Christos Lisgaras

Personal information
- Date of birth: 12 February 1986 (age 40)
- Place of birth: Ioannina, Greece
- Height: 1.89 m (6 ft 2+1⁄2 in)
- Position: Centre-back

Youth career
- 0000–2004: Olympiacos

Senior career*
- Years: Team / Apps / (Gls)
- 2004–2005: Olympiacos / 0 / (0)
- 2005–2009: Panachaiki / 83 / (0)
- 2009–2010: Vyzas Megara / 31 / (3)
- 2010–2013: Levadiakos / 49 / (6)
- 2013–2014: Asteras Tripolis / 3 / (0)
- 2014–2020: Xanthi / 136 / (10)
- 2020–2022: Apollon Smyrnis / 43 / (0)
- 2022–2023: Makedonikos / 24 / (0)
- 2023–2025: Anagennisi Artas / 17 / (5)

International career
- 2005: Greece U19 / 5 / (0)

= Christos Lisgaras =

Greek footballer

Christos Lisgaras (Χρήστος Λισγάρας; born 12 February 1986) is a former Greek professional footballer who played as a centre-back .

==Career==

He started his career at the youth teams of Olympiacos.
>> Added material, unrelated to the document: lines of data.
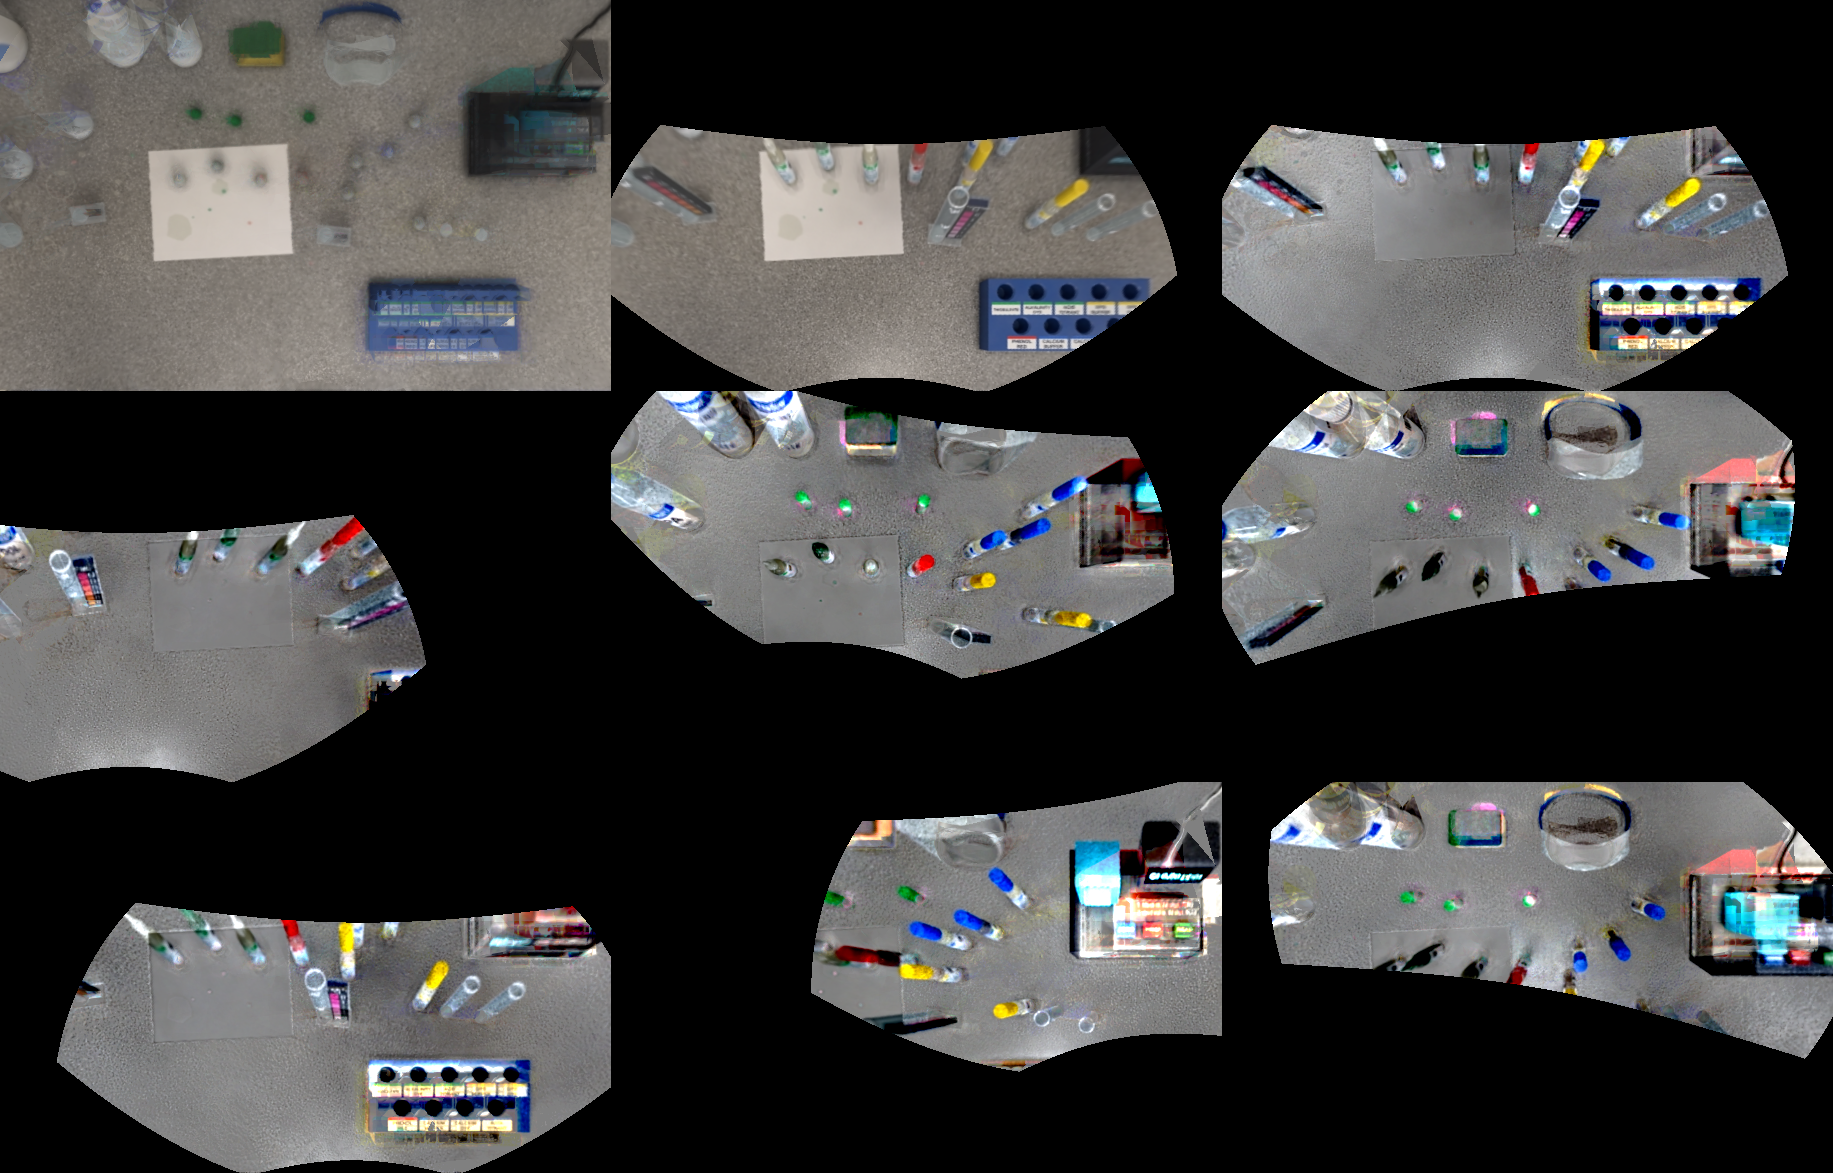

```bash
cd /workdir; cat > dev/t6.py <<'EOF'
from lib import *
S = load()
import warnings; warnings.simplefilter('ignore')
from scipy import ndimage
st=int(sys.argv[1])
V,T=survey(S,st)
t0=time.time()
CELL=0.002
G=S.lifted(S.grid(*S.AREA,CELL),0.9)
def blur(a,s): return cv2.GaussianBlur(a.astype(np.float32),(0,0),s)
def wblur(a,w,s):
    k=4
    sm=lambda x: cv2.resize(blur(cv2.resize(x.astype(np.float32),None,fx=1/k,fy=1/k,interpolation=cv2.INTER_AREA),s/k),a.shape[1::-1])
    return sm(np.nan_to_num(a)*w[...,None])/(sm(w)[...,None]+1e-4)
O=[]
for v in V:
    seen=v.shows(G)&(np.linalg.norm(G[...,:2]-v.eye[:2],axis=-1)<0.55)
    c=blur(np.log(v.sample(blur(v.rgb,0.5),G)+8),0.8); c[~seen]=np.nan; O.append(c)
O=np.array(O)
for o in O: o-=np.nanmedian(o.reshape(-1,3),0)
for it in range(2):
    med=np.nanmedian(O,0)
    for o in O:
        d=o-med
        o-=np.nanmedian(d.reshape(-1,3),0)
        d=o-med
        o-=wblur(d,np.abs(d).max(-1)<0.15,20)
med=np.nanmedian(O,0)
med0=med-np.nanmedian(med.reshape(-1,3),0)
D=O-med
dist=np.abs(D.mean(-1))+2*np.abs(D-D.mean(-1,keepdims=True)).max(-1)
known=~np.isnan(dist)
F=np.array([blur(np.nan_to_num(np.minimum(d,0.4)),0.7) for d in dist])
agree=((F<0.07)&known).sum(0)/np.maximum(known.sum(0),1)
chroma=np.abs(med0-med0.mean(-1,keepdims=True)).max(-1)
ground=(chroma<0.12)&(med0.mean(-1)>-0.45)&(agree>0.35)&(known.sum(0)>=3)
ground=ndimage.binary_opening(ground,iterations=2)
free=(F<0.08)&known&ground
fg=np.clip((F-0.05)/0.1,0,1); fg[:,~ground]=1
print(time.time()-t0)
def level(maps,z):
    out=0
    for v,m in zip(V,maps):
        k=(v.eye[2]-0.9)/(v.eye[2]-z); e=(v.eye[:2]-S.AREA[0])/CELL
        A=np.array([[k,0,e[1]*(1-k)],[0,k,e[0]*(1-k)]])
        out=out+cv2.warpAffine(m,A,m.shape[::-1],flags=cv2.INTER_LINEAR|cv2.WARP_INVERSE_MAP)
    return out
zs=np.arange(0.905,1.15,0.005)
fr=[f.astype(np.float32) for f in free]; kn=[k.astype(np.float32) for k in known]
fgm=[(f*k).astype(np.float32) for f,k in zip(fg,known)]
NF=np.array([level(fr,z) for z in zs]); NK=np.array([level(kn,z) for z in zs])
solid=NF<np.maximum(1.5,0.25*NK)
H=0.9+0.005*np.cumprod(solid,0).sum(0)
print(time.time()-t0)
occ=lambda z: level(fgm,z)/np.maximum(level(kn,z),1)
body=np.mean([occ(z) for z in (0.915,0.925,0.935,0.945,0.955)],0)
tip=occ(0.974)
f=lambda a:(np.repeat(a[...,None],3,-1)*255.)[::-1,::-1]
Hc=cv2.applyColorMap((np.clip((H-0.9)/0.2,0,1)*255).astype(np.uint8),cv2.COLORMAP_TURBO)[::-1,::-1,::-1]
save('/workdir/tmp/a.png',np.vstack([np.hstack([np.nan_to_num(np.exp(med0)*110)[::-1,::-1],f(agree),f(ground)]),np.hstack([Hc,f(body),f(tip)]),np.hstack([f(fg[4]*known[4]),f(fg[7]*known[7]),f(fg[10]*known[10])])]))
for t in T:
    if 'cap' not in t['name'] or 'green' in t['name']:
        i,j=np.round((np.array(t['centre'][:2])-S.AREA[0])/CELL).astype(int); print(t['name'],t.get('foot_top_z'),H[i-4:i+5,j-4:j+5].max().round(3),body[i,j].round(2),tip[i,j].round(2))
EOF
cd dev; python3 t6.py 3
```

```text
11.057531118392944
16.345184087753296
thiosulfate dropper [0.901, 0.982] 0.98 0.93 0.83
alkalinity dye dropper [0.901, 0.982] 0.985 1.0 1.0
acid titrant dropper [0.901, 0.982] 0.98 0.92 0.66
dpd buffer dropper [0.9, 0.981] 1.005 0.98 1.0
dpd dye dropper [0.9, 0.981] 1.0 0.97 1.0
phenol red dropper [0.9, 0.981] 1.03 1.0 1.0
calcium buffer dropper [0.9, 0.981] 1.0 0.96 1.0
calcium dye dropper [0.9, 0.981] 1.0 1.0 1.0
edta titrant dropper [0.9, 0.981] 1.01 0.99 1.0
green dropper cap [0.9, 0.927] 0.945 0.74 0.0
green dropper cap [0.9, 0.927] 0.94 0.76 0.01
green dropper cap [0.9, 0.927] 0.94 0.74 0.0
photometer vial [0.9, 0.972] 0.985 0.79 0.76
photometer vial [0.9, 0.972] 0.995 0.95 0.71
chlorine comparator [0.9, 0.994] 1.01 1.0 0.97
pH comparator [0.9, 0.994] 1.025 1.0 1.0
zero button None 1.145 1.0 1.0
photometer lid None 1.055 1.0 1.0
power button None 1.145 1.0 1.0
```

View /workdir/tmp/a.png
In 2005, he signed for Panachaiki, where he stayed for 4 years. In 2009, he moved to Vyzas Megaron and he joined current club Levadiakos in 2010. He stayed for three years and in the summer of 2013, he signed a year contract with Asteras Tripolis. Since 2014, he played for Xanthi.